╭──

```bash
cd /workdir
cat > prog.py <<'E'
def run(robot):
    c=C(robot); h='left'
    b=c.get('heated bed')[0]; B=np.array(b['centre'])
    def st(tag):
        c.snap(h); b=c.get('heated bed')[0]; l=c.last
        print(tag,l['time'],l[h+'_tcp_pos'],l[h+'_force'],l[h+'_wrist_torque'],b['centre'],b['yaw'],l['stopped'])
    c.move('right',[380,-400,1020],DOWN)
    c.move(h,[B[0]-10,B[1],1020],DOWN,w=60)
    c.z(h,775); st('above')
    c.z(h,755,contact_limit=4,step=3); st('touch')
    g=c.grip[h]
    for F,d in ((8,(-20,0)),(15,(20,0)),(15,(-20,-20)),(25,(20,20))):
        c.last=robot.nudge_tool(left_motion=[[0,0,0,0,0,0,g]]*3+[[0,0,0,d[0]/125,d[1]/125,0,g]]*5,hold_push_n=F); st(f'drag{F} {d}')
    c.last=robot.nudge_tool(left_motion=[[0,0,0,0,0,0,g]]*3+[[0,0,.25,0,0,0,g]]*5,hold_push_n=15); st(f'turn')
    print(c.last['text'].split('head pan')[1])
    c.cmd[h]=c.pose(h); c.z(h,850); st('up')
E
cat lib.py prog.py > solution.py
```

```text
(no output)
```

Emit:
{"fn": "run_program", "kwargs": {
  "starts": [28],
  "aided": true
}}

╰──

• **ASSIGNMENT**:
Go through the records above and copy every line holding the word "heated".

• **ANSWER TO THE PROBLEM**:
    b=c.get('heated bed')[0]; B=np.array(b['centre'])
        c.snap(h); b=c.get('heated bed')[0]; l=c.last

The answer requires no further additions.